This picture is worth an awful lot more than 1,000 words.
President Barack Obama may have the right to keep pictures of a dead Osama bin Laden from the American people, but that does not make it the right decision. He’s doing it, he says, because he wants to protect Americans from the gory image of a man shot in the head, because he does not want to incite more terrorism, and because — in a curious use of a sports metaphor for such a grave topic — Americans don’t “spike the ball in the end zone.”
Release the photo, Mr. President. Americans can handle the truth.
There is no moral equivalency with the online images of decapitations or celebratory mutilations of the dead that we’ve seen from bin Laden’s terrorist kin. Releasing the photo would not be gloating, it would be providing fact and redemption to the American people who have been through a lot more than the president is ostensibly protecting them from.
And more importantly, it would be a decisive opportunity to finally look beyond bin Laden, to put a stamp of irrelevancy on him so as to get to the real significance of his death: that his legacy, not him, is what we are fighting now. Bin Laden’s dead body is not nearly as important as the body of evidence — on computers and hard drives — reportedly hauled out of that Pakistani compound by the young Americans who killed him. But by prolonging this fight over the images, the Obama White House is delaying a vital pivot to the war going forward.
As for the terrorist incitement from releasing the pictures? What more could there be? The conspiracy theories that have already cropped up over why this White House has not released the photo are enough to incite future acts of terrorism, if an excuse for such barbarity is necessary.
And if the sight of a dead bin Laden gives solace to one person whose soul has been tortured by the enduring images of 9/11 or left empty by the loss of a loved one at the hands of this killer, it’s worth it. Killing him is not closure — far from it — but the direct, irrefutable knowledge of his death may be necessary to eventually get there for many Americans. This is not about not taking a president’s word for it; it’s about Americans taking solace in the fact that this man, who has caused more pain and suffering than he ever alleviated, met his death in a way he’d have so many of the rest of us meet ours.

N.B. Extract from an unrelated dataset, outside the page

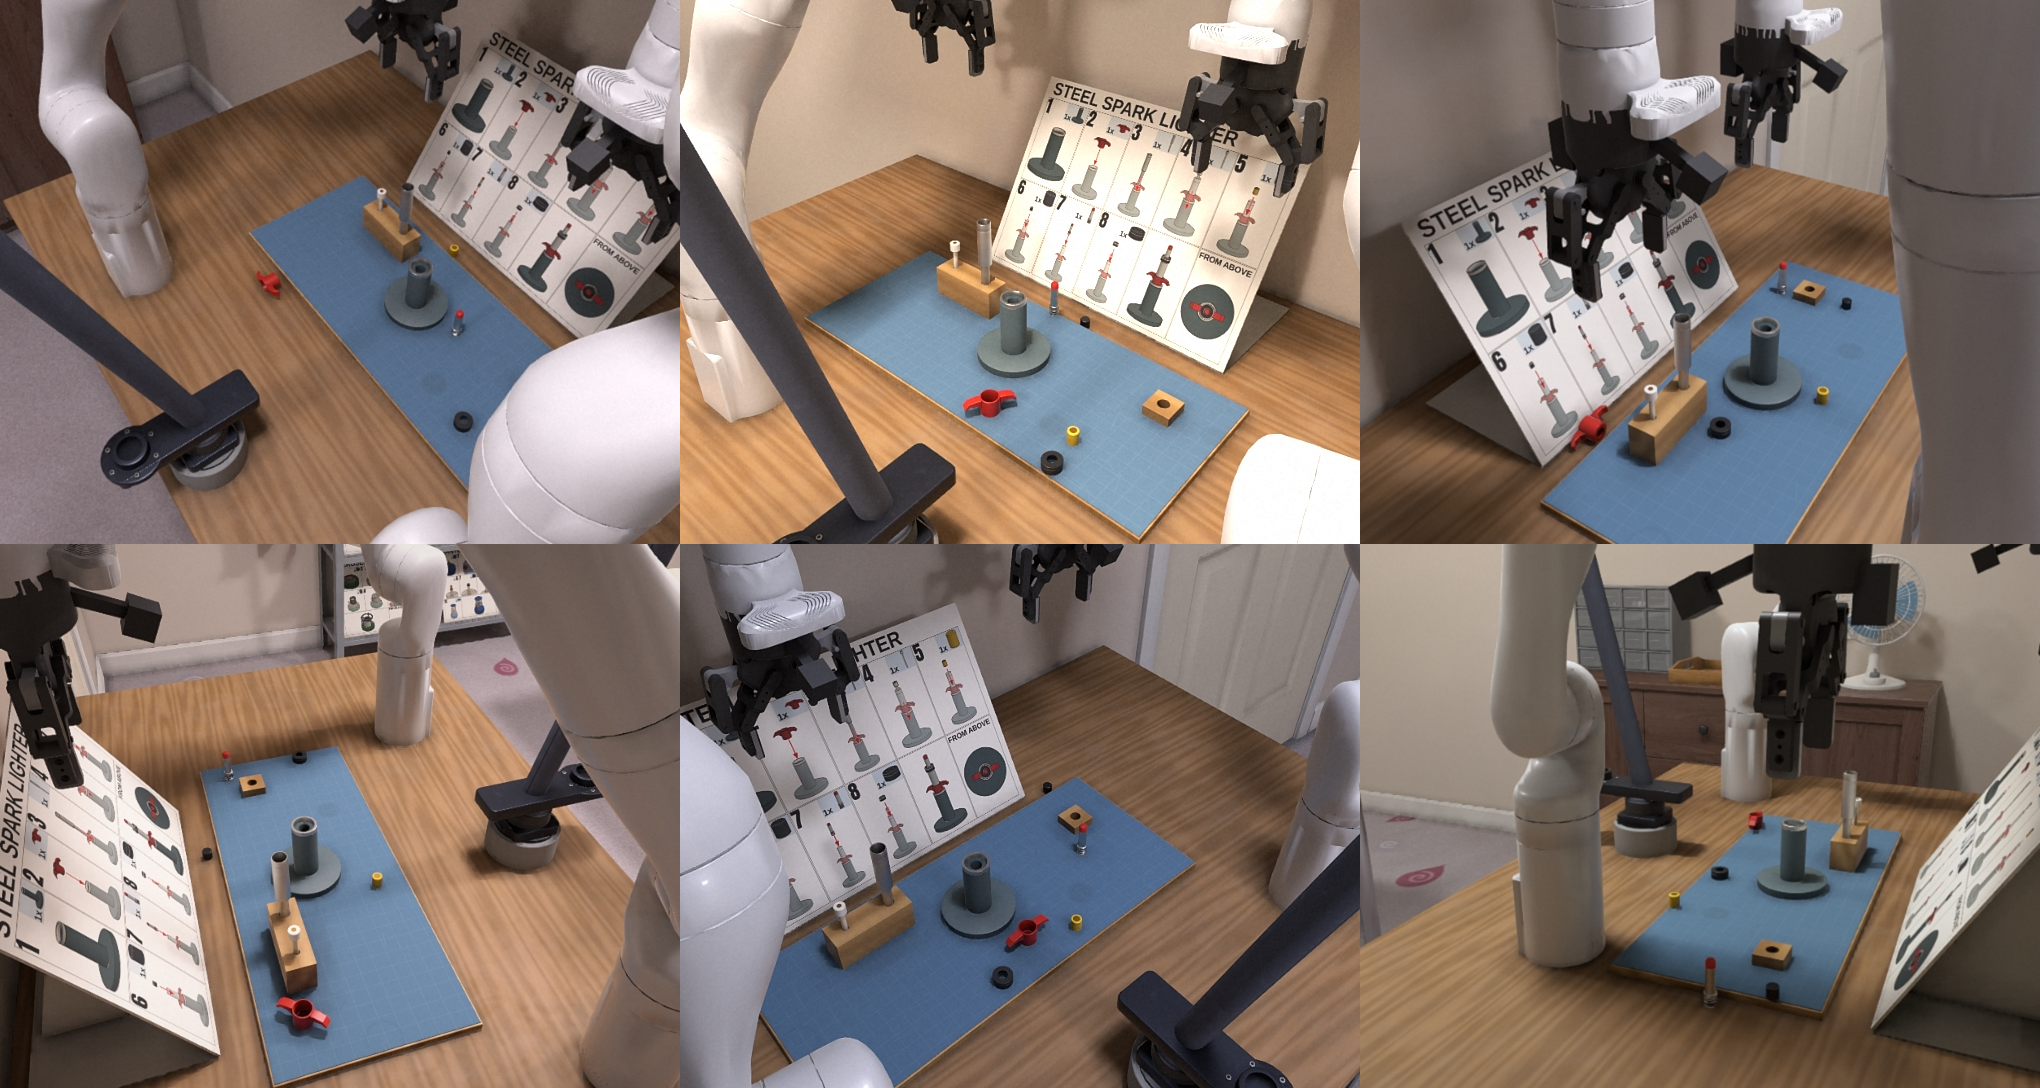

If the image is on a hard drive, chances are it will be leaked some day, anyway. And with all of the fakes already floating around in cyberspace — some of them believable enough to dupe U.S. senators — it will soon become possible to guarantee its authenticity in the court of public opinion.
It may be getting too late for that, given how the Obama White House has handled the communications about a successful mission.
First there was a 40-minute “firefight,” in the repetitive claims of White House Press Secretary Jay Carney, which implies bin Laden and his cohorts were firing back. Then maybe it wasn’t such a two-sided fight. First bin Laden cowardly hid behind a female human shield, then he didn’t. First one of bin Laden’s wives died, then she didn’t.
Reuters has already obtained death scenes from the house in Abbottabad, showing three male bin Laden associates shot dead. They are gory, but they are facts in an important story.
The problem with withholding images of the dead bin Laden is that the ongoing controversy over their release keeps the focus on his killing.
“The death of bin Laden is very important symbolically, but the radical Islamic movement offsprings of al-Qaida and branches of al-Qaida are everywhere, with their funding intact,” said Rachel Ehrenfeld, author of “Funding Evil, Terrorism and How to Stop It.” ”He is dead, but his legacy is well and alive. The war on terror is far from over.”
Hours after the killing was announced, John Brennan, Obama’s top counterterrorism adviser, told reporters that the bin Laden killing was “a defining moment” in the war on terror and that the SEALs had “decapitat(ed) the head of the snake known as al-Qaida.”
For the sake of world peace, let’s hope that Brennan is right, for he implies a writhing body about to die. But if you listen to terror experts like Ehrenfeld, the metaphor of bin Laden’s death is closer to killing one snake in a basket of them.
Consider this: In his last moments on Earth, the biggest terrorist of all, Adolf Hitler, feared the value of the death photo. With the Soviets closing in on Berlin at the end of World War II, he had his body burned after he committed suicide. Hitler purposely denied history a singularly powerful counterimage to all the ranting speeches, the marching Nazis, and the death camps that stained the 20th century forever.
Chuck Raasch writes from Washington for Gannett.